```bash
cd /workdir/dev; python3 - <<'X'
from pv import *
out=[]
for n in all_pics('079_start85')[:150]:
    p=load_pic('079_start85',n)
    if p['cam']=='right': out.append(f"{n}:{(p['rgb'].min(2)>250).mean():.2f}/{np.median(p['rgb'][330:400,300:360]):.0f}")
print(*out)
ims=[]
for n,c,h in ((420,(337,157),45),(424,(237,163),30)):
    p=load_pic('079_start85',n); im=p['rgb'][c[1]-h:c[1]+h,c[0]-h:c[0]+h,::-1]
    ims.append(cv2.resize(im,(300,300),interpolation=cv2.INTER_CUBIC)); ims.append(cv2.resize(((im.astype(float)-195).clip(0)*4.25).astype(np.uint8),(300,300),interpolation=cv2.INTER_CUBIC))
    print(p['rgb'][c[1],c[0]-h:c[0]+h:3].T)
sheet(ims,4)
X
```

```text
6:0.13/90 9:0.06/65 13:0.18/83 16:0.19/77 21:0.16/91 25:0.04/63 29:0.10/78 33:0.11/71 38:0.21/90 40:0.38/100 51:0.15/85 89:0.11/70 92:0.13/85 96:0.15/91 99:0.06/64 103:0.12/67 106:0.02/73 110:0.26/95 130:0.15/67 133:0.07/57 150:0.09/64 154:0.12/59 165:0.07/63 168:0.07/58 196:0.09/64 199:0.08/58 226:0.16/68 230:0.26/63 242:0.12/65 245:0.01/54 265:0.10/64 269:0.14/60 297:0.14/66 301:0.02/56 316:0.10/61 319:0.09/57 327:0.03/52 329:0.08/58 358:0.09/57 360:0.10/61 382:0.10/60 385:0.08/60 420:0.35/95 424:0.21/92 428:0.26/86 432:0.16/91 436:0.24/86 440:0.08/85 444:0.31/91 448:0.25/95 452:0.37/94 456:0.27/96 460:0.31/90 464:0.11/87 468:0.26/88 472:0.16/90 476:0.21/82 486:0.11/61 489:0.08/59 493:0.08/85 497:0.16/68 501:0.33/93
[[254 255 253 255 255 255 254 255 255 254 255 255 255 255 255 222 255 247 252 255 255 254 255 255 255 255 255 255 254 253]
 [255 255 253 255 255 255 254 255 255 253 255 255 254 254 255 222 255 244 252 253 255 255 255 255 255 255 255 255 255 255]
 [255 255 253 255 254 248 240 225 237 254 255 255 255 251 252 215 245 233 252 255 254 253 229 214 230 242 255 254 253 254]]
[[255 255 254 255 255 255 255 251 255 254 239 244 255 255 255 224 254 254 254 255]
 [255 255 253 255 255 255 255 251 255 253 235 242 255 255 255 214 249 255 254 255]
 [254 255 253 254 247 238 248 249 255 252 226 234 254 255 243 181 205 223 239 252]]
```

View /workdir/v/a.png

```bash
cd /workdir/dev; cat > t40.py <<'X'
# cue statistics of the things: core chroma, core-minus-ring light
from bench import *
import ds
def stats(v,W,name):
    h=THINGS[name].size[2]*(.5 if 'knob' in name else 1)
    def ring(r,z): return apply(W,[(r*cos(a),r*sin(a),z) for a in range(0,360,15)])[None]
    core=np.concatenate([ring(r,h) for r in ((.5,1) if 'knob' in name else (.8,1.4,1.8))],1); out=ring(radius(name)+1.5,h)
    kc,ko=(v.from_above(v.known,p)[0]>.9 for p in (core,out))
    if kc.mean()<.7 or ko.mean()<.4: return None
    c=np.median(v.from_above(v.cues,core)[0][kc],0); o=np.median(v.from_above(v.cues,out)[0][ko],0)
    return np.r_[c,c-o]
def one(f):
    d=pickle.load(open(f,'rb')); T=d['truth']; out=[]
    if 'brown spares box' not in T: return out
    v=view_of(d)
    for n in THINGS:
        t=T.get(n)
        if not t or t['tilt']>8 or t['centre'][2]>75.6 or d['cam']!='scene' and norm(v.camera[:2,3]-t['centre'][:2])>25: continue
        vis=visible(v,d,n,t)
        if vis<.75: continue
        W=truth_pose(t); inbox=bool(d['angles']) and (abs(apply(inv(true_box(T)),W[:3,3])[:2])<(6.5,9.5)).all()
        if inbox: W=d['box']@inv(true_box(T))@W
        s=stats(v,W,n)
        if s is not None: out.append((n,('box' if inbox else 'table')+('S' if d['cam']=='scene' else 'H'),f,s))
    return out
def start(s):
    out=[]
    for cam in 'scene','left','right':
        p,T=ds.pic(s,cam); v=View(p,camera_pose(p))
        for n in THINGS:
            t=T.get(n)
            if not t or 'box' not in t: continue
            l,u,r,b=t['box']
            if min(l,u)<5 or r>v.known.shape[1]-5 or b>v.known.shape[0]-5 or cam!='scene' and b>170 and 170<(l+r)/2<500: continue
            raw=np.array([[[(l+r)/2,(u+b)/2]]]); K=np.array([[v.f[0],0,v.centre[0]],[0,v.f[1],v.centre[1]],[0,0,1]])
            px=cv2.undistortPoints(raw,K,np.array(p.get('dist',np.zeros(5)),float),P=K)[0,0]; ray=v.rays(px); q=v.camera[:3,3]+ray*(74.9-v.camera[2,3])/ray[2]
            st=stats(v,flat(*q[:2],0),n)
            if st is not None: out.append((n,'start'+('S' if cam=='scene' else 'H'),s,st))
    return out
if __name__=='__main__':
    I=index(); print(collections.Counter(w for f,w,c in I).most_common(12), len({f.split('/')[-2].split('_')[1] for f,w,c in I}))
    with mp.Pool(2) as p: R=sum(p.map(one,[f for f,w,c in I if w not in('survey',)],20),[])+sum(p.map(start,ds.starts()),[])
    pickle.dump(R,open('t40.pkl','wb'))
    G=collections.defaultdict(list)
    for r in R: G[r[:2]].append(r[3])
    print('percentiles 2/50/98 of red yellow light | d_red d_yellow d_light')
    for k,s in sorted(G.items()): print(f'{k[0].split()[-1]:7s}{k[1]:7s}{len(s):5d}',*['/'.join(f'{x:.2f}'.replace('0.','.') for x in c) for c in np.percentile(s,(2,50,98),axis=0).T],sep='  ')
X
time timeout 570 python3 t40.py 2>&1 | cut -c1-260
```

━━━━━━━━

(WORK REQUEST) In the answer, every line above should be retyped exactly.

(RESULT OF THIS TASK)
```bash
cd /workdir/dev; python3 - <<'X'
from pv import *
out=[]
for n in all_pics('079_start85')[:150]:
    p=load_pic('079_start85',n)
    if p['cam']=='right': out.append(f"{n}:{(p['rgb'].min(2)>250).mean():.2f}/{np.median(p['rgb'][330:400,300:360]):.0f}")
print(*out)
ims=[]
for n,c,h in ((420,(337,157),45),(424,(237,163),30)):
    p=load_pic('079_start85',n); im=p['rgb'][c[1]-h:c[1]+h,c[0]-h:c[0]+h,::-1]
    ims.append(cv2.resize(im,(300,300),interpolation=cv2.INTER_CUBIC)); ims.append(cv2.resize(((im.astype(float)-195).clip(0)*4.25).astype(np.uint8),(300,300),interpolation=cv2.INTER_CUBIC))
    print(p['rgb'][c[1],c[0]-h:c[0]+h:3].T)
sheet(ims,4)
X
```

```text
6:0.13/90 9:0.06/65 13:0.18/83 16:0.19/77 21:0.16/91 25:0.04/63 29:0.10/78 33:0.11/71 38:0.21/90 40:0.38/100 51:0.15/85 89:0.11/70 92:0.13/85 96:0.15/91 99:0.06/64 103:0.12/67 106:0.02/73 110:0.26/95 130:0.15/67 133:0.07/57 150:0.09/64 154:0.12/59 165:0.07/63 168:0.07/58 196:0.09/64 199:0.08/58 226:0.16/68 230:0.26/63 242:0.12/65 245:0.01/54 265:0.10/64 269:0.14/60 297:0.14/66 301:0.02/56 316:0.10/61 319:0.09/57 327:0.03/52 329:0.08/58 358:0.09/57 360:0.10/61 382:0.10/60 385:0.08/60 420:0.35/95 424:0.21/92 428:0.26/86 432:0.16/91 436:0.24/86 440:0.08/85 444:0.31/91 448:0.25/95 452:0.37/94 456:0.27/96 460:0.31/90 464:0.11/87 468:0.26/88 472:0.16/90 476:0.21/82 486:0.11/61 489:0.08/59 493:0.08/85 497:0.16/68 501:0.33/93
[[254 255 253 255 255 255 254 255 255 254 255 255 255 255 255 222 255 247 252 255 255 254 255 255 255 255 255 255 254 253]
 [255 255 253 255 255 255 254 255 255 253 255 255 254 254 255 222 255 244 252 253 255 255 255 255 255 255 255 255 255 255]
 [255 255 253 255 254 248 240 225 237 254 255 255 255 251 252 215 245 233 252 255 254 253 229 214 230 242 255 254 253 254]]
[[255 255 254 255 255 255 255 251 255 254 239 244 255 255 255 224 254 254 254 255]
 [255 255 253 255 255 255 255 251 255 253 235 242 255 255 255 214 249 255 254 255]
 [254 255 253 254 247 238 248 249 255 252 226 234 254 255 243 181 205 223 239 252]]
```

View /workdir/v/a.png

```bash
cd /workdir/dev; cat > t40.py <<'X'
# cue statistics of the things: core chroma, core-minus-ring light
from bench import *
import ds
def stats(v,W,name):
    h=THINGS[name].size[2]*(.5 if 'knob' in name else 1)
    def ring(r,z): return apply(W,[(r*cos(a),r*sin(a),z) for a in range(0,360,15)])[None]
    core=np.concatenate([ring(r,h) for r in ((.5,1) if 'knob' in name else (.8,1.4,1.8))],1); out=ring(radius(name)+1.5,h)
    kc,ko=(v.from_above(v.known,p)[0]>.9 for p in (core,out))
    if kc.mean()<.7 or ko.mean()<.4: return None
    c=np.median(v.from_above(v.cues,core)[0][kc],0); o=np.median(v.from_above(v.cues,out)[0][ko],0)
    return np.r_[c,c-o]
def one(f):
    d=pickle.load(open(f,'rb')); T=d['truth']; out=[]
    if 'brown spares box' not in T: return out
    v=view_of(d)
    for n in THINGS:
        t=T.get(n)
        if not t or t['tilt']>8 or t['centre'][2]>75.6 or d['cam']!='scene' and norm(v.camera[:2,3]-t['centre'][:2])>25: continue
        vis=visible(v,d,n,t)
        if vis<.75: continue
        W=truth_pose(t); inbox=bool(d['angles']) and (abs(apply(inv(true_box(T)),W[:3,3])[:2])<(6.5,9.5)).all()
        if inbox: W=d['box']@inv(true_box(T))@W
        s=stats(v,W,n)
        if s is not None: out.append((n,('box' if inbox else 'table')+('S' if d['cam']=='scene' else 'H'),f,s))
    return out
def start(s):
    out=[]
    for cam in 'scene','left','right':
        p,T=ds.pic(s,cam); v=View(p,camera_pose(p))
        for n in THINGS:
            t=T.get(n)
            if not t or 'box' not in t: continue
            l,u,r,b=t['box']
            if min(l,u)<5 or r>v.known.shape[1]-5 or b>v.known.shape[0]-5 or cam!='scene' and b>170 and 170<(l+r)/2<500: continue
            raw=np.array([[[(l+r)/2,(u+b)/2]]]); K=np.array([[v.f[0],0,v.centre[0]],[0,v.f[1],v.centre[1]],[0,0,1]])
            px=cv2.undistortPoints(raw,K,np.array(p.get('dist',np.zeros(5)),float),P=K)[0,0]; ray=v.rays(px); q=v.camera[:3,3]+ray*(74.9-v.camera[2,3])/ray[2]
            st=stats(v,flat(*q[:2],0),n)
            if st is not None: out.append((n,'start'+('S' if cam=='scene' else 'H'),s,st))
    return out
if __name__=='__main__':
    I=index(); print(collections.Counter(w for f,w,c in I).most_common(12), len({f.split('/')[-2].split('_')[1] for f,w,c in I}))
    with mp.Pool(2) as p: R=sum(p.map(one,[f for f,w,c in I if w not in('survey',)],20),[])+sum(p.map(start,ds.starts()),[])
    pickle.dump(R,open('t40.pkl','wb'))
    G=collections.defaultdict(list)
    for r in R: G[r[:2]].append(r[3])
    print('percentiles 2/50/98 of red yellow light | d_red d_yellow d_light')
    for k,s in sorted(G.items()): print(f'{k[0].split()[-1]:7s}{k[1]:7s}{len(s):5d}',*['/'.join(f'{x:.2f}'.replace('0.','.') for x in c) for c in np.percentile(s,(2,50,98),axis=0).T],sep='  ')
X
time timeout 570 python3 t40.py 2>&1 | cut -c1-260
```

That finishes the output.